Entre os grupos rebeldes, o órgão, chefiado pelo brasileiro Paulo Sérgio Pinheiro, disse ter ouvido denúncias de assassinatos, execuções sumárias, tortura e sequestros.

Fora da agenda

Nada leva a crer que o tema seja discutido em profundidade pelo secretário de Estado americano, John Kerry, e o ministro do Exterior russo, Sergei Lavrov, quando se encontrarem para negociar uma solução diplomática para as armas químicas, em Genebra na quinta-feira.

A Rússia não somente tem bloqueado iniciativas humanitárias no Conselho de Segurança da ONU, como é acusada de continuar suprindo o governo Assad de armamentos pesados, como caças.

Outros atores internacionais, como os países emergentes, são criticados por expressar sua preocupação com o conflito sírio, defender uma saída política mas continuar ausente das operações para apoiar os civis em situação de fragilidade.

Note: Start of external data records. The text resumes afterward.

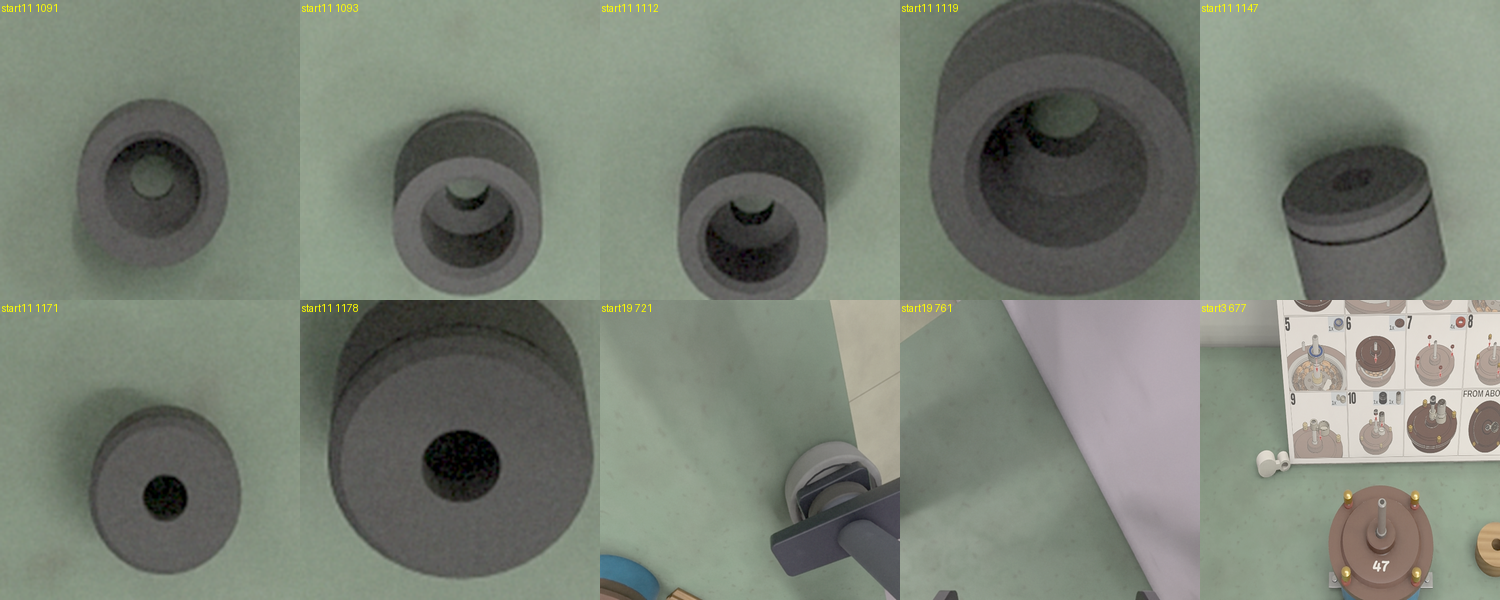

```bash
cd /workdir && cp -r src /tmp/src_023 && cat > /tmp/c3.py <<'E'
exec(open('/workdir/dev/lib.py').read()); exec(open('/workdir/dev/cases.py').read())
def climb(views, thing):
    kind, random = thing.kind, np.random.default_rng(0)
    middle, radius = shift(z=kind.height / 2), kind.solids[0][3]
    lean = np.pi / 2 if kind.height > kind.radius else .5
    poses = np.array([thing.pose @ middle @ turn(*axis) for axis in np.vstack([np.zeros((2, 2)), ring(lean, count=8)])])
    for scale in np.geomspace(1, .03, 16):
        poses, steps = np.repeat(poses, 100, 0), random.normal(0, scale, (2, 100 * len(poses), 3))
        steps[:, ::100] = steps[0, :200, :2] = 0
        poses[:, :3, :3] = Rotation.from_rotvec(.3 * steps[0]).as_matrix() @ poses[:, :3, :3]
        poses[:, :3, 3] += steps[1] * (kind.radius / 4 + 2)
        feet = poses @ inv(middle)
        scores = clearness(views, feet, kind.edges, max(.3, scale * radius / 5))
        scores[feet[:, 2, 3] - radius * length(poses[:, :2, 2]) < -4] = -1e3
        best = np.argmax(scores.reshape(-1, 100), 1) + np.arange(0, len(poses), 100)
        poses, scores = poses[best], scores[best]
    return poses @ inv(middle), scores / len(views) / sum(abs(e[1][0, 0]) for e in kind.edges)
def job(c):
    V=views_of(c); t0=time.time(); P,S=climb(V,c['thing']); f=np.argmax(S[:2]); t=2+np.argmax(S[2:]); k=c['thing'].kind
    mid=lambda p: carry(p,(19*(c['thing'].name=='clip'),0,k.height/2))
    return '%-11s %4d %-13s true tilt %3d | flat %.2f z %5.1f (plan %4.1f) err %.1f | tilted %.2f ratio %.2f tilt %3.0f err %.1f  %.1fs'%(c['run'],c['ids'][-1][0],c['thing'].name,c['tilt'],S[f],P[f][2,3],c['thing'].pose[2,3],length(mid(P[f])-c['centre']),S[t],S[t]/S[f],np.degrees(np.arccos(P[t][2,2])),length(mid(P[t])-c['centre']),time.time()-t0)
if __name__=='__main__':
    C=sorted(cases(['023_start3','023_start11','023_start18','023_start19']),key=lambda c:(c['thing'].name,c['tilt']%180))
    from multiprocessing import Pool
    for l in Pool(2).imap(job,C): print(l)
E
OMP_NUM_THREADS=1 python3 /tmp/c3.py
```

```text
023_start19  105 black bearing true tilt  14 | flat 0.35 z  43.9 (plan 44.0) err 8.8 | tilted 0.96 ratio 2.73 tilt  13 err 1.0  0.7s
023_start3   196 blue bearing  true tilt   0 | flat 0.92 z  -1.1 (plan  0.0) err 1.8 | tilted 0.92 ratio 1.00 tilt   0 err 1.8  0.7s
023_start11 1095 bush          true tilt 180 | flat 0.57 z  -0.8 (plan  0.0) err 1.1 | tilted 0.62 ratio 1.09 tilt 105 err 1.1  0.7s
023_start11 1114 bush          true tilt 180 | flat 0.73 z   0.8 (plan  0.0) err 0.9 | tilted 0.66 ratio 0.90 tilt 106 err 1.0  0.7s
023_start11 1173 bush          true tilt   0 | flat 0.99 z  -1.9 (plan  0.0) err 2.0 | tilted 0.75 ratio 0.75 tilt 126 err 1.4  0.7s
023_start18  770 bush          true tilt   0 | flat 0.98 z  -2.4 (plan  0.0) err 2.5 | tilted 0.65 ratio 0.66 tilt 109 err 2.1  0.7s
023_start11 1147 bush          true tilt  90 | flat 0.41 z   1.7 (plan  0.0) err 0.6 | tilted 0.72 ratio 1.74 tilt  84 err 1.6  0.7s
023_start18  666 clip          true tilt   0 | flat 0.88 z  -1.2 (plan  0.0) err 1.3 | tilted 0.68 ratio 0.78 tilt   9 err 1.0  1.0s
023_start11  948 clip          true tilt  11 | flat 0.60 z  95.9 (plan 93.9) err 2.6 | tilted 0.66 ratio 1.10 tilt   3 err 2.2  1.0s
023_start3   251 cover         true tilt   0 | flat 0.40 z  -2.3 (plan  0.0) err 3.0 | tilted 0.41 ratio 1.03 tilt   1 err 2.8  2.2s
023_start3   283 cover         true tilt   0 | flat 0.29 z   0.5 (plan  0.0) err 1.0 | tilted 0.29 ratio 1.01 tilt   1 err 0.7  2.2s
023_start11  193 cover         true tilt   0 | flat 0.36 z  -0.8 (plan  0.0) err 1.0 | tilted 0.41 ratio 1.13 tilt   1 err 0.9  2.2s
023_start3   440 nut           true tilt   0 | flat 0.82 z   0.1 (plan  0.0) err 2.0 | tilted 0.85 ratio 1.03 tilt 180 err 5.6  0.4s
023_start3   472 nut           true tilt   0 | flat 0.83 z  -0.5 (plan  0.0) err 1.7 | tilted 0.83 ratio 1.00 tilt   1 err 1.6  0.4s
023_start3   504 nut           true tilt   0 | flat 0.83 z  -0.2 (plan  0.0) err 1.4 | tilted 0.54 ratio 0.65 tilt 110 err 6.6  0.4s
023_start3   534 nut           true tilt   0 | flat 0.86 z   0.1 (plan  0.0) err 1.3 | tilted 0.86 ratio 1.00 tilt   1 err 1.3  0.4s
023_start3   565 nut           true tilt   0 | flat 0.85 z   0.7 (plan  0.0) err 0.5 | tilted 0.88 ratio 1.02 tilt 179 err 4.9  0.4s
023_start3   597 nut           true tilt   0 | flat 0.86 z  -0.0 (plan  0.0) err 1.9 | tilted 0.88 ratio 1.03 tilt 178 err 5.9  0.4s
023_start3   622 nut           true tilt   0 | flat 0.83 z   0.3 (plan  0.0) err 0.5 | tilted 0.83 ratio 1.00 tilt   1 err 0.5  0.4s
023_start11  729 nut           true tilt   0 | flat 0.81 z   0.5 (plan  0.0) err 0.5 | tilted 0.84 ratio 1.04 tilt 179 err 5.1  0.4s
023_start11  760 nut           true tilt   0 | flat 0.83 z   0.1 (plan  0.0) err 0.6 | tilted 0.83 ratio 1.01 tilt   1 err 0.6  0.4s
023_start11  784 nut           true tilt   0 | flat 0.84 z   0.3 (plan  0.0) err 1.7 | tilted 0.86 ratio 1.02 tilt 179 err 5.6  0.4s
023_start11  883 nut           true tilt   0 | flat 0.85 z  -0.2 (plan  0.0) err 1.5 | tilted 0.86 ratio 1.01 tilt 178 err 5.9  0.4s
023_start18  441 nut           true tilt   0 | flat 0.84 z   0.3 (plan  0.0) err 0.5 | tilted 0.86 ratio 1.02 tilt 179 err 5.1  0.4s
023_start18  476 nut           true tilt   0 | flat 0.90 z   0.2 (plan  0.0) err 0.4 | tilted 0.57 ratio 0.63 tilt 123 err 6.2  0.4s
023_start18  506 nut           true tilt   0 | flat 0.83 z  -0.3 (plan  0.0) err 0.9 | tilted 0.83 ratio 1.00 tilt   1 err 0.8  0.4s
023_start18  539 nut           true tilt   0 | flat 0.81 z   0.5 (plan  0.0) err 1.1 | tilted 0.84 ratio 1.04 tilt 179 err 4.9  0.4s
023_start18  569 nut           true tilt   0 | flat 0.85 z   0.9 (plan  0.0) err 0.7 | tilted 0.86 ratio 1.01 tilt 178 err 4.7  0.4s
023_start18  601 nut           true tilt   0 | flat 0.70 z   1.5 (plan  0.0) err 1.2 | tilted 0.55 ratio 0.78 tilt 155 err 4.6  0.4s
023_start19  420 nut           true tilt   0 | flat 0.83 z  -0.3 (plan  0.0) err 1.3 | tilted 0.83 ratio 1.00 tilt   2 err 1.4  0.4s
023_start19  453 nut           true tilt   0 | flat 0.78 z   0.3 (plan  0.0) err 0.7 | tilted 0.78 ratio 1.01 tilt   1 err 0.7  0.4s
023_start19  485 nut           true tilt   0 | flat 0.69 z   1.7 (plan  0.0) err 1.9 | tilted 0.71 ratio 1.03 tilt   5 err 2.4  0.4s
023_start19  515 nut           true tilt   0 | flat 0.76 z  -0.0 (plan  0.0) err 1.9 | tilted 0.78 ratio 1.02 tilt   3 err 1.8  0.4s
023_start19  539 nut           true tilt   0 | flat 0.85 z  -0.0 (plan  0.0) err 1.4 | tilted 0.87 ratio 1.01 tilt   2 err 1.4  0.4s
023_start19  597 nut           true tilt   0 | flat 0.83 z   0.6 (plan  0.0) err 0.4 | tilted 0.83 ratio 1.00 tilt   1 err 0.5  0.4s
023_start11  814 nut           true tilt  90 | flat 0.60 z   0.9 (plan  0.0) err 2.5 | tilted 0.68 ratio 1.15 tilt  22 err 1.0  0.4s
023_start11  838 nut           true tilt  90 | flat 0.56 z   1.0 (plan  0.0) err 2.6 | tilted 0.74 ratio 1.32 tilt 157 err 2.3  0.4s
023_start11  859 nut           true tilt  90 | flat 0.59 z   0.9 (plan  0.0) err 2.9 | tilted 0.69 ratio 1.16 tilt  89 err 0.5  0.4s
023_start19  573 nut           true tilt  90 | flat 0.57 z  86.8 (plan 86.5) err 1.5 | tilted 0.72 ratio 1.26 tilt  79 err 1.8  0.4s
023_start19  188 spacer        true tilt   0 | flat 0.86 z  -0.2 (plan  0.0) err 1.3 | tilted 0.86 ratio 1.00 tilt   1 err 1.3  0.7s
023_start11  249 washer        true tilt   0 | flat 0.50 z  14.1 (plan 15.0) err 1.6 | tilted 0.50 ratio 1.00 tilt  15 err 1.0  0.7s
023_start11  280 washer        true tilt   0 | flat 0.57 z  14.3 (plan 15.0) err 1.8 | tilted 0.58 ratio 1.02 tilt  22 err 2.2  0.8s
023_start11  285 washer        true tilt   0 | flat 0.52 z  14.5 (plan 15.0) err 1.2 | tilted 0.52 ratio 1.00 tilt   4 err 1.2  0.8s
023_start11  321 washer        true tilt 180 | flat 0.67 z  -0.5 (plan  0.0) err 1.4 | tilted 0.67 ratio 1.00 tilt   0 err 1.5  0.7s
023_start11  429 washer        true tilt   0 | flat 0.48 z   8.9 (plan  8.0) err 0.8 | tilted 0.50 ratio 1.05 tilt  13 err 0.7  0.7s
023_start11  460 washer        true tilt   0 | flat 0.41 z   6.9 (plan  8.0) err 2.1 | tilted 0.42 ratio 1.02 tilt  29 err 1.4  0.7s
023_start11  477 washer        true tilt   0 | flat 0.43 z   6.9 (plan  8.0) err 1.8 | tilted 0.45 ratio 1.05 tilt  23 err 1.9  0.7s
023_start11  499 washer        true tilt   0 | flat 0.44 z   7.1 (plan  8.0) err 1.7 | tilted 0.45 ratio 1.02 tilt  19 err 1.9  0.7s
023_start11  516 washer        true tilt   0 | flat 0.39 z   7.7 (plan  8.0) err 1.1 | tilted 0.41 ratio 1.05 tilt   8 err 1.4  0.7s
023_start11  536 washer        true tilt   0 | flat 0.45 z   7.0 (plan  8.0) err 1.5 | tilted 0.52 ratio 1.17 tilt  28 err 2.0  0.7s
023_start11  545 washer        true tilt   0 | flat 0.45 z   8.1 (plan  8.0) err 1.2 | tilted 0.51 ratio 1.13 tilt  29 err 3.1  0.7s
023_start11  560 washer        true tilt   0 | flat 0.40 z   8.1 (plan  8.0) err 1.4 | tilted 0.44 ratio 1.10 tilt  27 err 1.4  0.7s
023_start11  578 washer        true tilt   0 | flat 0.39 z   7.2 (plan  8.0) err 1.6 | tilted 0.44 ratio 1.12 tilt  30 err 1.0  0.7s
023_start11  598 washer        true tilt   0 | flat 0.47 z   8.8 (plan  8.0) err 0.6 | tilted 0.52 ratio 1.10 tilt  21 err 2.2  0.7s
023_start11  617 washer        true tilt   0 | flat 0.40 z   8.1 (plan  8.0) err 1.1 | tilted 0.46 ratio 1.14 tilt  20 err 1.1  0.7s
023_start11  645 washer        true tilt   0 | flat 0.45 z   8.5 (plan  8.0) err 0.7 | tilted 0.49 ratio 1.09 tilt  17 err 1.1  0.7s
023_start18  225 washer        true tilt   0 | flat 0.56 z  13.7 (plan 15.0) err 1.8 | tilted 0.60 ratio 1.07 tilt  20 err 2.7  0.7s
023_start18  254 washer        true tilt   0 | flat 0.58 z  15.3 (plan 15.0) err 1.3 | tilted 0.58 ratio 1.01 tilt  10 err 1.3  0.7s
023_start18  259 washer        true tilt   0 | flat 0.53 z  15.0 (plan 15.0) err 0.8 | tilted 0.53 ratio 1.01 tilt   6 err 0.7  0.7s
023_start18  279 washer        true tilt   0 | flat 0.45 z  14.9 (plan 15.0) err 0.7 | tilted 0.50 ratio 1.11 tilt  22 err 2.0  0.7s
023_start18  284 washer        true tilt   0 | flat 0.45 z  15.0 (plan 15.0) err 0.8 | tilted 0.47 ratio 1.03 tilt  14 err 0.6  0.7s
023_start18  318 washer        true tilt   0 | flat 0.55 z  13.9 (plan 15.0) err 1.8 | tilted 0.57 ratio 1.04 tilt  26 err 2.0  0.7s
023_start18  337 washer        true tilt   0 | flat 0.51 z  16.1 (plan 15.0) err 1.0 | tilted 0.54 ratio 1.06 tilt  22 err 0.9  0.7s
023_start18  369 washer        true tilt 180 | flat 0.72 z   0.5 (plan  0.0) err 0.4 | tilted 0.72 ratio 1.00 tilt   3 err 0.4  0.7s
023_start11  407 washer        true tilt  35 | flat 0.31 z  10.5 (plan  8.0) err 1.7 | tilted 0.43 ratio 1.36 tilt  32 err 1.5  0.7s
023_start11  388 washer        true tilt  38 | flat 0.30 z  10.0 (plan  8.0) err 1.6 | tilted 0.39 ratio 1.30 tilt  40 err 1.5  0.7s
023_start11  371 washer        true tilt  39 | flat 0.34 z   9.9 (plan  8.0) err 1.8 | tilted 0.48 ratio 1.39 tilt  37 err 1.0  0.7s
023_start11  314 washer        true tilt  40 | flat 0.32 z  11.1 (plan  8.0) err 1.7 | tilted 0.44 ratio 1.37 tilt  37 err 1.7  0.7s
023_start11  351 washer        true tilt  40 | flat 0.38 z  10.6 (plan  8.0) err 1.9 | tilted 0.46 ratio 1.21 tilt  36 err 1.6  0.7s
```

"Nunca escondemos que, quando integravam no Conselho de Segurança, Brasil, Índia e África do Sul poderiam ter feito muito, muito mais para cuidar das necessidades dos civis sírios", disse Bolodion.

"Agora que está fora do Conselho, o Brasil poderia ser uma voz mais firme denunciando o apoio incondicionado da Rússia ao governo sírio."

Durante o encontro do G20 – o grupo de 20 principais nações industrializadas e emergentes – em São Petersburgo, na Rússia, na semana passada, organizações pediram apoio político para a proposta de investigar os abusos cometidos por governo e oposição sírios no âmbito do Tribunal Criminal Internacional.

Onze dos vinte membros do grupo – incluindo o Brasil – não haviam se manifestado sobre o tema.

Falando especificamente sobre a questão das armas químicas, a presidente Dilma Rousseff afirmou que o governo brasileiro "repudia e considera como crime hediondo qualquer uso" desses armamentos.